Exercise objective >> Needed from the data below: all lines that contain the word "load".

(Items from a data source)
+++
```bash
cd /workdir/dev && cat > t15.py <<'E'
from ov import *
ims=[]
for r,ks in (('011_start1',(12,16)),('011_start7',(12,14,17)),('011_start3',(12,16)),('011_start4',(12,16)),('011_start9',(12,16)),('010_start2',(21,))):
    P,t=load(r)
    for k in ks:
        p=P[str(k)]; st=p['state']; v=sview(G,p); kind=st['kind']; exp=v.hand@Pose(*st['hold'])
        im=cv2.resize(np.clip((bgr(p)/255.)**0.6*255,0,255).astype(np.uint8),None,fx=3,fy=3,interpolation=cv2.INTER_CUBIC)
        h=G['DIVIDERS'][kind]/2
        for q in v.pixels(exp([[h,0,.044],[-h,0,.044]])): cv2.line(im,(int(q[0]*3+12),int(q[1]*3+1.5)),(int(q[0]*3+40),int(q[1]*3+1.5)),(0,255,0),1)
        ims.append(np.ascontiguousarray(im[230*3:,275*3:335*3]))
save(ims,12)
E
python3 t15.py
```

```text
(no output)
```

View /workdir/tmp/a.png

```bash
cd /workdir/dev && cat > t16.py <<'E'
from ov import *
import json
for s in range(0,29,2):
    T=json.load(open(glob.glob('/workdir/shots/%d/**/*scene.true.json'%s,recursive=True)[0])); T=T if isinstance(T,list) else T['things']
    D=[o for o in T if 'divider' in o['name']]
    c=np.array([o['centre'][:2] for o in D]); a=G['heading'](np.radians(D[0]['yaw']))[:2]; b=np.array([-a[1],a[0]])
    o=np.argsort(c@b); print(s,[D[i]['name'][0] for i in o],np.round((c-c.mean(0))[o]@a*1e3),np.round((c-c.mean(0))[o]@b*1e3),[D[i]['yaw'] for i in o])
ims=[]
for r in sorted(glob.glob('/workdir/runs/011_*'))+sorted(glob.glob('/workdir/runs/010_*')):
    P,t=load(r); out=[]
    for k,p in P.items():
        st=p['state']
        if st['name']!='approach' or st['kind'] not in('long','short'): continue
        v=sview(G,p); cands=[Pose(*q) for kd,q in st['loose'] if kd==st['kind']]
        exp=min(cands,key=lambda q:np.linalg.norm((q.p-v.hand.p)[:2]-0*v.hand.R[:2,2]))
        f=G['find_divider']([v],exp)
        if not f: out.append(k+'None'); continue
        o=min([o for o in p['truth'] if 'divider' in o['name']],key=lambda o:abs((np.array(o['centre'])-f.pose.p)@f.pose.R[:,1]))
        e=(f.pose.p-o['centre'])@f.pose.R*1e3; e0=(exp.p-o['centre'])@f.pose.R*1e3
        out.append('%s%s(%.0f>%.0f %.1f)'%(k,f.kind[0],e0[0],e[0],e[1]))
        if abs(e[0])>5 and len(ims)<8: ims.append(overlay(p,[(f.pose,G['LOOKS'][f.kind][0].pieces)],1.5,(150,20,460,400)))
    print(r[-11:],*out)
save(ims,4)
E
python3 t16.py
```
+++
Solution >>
    P,t=load(r)
    T=json.load(open(glob.glob('/workdir/shots/%d/**/*scene.true.json'%s,recursive=True)[0])); T=T if isinstance(T,list) else T['things']
    P,t=load(r); out=[]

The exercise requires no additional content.